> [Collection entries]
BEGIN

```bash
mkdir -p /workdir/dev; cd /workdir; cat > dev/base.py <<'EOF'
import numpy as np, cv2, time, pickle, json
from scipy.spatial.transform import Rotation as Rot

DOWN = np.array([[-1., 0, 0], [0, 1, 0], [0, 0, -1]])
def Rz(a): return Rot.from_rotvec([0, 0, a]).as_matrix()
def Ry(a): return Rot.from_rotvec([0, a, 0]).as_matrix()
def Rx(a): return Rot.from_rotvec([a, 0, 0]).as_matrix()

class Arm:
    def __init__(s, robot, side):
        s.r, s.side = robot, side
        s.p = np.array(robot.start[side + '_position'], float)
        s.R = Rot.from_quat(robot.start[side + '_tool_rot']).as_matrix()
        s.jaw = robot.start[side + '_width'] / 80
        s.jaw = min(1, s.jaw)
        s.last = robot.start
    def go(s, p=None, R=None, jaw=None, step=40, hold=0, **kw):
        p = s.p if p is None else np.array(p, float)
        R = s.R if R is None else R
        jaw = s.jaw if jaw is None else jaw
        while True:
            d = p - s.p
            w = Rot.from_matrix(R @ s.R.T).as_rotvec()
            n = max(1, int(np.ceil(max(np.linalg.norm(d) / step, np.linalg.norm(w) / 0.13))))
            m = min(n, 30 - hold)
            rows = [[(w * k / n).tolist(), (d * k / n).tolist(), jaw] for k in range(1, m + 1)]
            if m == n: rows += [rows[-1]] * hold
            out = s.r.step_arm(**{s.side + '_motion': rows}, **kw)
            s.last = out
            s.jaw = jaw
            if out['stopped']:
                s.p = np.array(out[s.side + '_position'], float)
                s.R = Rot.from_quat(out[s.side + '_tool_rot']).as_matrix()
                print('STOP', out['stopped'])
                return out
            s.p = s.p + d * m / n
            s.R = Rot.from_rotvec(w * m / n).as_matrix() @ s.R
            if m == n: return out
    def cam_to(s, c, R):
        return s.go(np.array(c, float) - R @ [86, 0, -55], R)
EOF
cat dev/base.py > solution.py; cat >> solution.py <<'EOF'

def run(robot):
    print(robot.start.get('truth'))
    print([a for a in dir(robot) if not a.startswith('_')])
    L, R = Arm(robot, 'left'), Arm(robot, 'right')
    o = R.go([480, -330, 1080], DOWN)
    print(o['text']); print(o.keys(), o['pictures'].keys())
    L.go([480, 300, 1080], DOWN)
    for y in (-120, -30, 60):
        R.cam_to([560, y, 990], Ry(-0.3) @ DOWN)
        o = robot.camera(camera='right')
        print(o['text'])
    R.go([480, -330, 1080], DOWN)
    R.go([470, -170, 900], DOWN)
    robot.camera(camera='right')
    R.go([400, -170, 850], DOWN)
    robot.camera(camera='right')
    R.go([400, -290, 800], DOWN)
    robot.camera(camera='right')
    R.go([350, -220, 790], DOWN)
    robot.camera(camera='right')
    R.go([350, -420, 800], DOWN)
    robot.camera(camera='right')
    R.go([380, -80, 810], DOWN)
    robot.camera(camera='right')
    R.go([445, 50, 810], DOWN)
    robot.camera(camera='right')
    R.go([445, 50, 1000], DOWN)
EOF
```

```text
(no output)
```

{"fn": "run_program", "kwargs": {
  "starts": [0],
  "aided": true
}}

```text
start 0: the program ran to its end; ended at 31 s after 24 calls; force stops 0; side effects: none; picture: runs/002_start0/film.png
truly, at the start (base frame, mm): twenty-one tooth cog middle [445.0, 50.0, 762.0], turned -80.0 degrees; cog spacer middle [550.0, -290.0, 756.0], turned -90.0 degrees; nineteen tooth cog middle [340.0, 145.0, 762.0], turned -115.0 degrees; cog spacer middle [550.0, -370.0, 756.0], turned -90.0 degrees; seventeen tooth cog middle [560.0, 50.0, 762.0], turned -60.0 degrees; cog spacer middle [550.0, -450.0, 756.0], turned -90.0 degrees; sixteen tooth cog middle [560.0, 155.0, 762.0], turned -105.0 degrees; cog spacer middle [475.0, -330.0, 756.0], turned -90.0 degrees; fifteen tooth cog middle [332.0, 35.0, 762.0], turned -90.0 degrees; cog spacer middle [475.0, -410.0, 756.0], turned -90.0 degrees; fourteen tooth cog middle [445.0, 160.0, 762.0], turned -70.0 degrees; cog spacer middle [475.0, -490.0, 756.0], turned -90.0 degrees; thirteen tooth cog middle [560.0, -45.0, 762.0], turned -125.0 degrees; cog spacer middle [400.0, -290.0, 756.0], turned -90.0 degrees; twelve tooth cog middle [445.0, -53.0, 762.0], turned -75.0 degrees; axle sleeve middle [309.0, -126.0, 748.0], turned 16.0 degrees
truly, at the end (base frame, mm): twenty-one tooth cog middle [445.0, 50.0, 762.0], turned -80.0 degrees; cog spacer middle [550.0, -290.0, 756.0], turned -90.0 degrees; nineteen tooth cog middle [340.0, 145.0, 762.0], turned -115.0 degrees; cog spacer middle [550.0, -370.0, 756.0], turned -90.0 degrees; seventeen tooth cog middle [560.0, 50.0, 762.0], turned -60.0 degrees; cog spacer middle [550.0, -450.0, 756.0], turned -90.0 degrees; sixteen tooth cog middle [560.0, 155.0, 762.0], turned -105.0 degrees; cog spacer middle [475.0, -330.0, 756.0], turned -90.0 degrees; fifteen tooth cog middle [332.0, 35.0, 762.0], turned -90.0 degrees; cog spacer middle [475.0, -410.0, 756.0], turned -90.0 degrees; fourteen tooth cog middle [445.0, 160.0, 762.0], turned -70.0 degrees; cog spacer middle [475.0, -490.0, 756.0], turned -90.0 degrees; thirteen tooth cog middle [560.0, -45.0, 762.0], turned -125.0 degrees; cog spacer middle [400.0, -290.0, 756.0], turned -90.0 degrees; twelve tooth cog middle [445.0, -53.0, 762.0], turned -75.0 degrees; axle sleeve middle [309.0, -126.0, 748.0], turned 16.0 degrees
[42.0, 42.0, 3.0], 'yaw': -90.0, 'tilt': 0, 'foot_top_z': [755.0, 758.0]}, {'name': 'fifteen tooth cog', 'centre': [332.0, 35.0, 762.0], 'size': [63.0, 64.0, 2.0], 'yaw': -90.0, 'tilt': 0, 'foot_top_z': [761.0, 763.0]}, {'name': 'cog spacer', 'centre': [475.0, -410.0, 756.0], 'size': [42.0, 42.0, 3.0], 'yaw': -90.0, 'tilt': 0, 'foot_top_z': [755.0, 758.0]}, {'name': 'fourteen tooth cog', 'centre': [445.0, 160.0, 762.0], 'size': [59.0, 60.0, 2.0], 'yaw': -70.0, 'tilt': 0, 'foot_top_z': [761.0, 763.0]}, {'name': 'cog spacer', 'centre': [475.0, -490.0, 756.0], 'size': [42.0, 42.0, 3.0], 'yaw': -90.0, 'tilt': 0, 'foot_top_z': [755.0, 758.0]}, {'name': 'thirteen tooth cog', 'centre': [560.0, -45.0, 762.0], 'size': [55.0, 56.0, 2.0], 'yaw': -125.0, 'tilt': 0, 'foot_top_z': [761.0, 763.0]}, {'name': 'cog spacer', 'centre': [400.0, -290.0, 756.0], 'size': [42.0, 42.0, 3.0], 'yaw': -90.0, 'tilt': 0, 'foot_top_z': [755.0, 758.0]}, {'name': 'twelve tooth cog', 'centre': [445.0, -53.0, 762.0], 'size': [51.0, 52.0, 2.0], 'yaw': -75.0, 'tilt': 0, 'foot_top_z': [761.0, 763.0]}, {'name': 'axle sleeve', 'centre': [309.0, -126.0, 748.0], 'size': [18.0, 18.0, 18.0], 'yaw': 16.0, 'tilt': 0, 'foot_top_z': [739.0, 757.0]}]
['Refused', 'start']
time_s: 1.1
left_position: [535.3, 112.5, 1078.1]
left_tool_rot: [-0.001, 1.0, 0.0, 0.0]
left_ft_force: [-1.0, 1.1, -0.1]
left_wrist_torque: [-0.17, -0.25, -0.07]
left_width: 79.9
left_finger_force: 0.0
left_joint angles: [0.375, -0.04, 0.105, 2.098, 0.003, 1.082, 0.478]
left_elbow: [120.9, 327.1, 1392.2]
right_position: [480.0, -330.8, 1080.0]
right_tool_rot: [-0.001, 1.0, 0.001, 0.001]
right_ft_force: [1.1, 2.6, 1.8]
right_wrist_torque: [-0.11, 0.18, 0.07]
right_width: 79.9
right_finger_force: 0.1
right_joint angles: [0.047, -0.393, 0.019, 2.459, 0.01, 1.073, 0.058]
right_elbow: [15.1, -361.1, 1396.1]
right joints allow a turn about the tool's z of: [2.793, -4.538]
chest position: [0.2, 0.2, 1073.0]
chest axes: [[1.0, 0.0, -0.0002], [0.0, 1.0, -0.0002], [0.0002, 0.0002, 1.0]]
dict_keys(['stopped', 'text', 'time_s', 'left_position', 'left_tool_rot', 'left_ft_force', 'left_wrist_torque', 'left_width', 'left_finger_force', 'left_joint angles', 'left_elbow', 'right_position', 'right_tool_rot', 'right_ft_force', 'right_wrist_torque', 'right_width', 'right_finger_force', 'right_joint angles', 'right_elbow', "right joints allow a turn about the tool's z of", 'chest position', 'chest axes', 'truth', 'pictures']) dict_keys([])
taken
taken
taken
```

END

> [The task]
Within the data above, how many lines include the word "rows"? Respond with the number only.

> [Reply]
3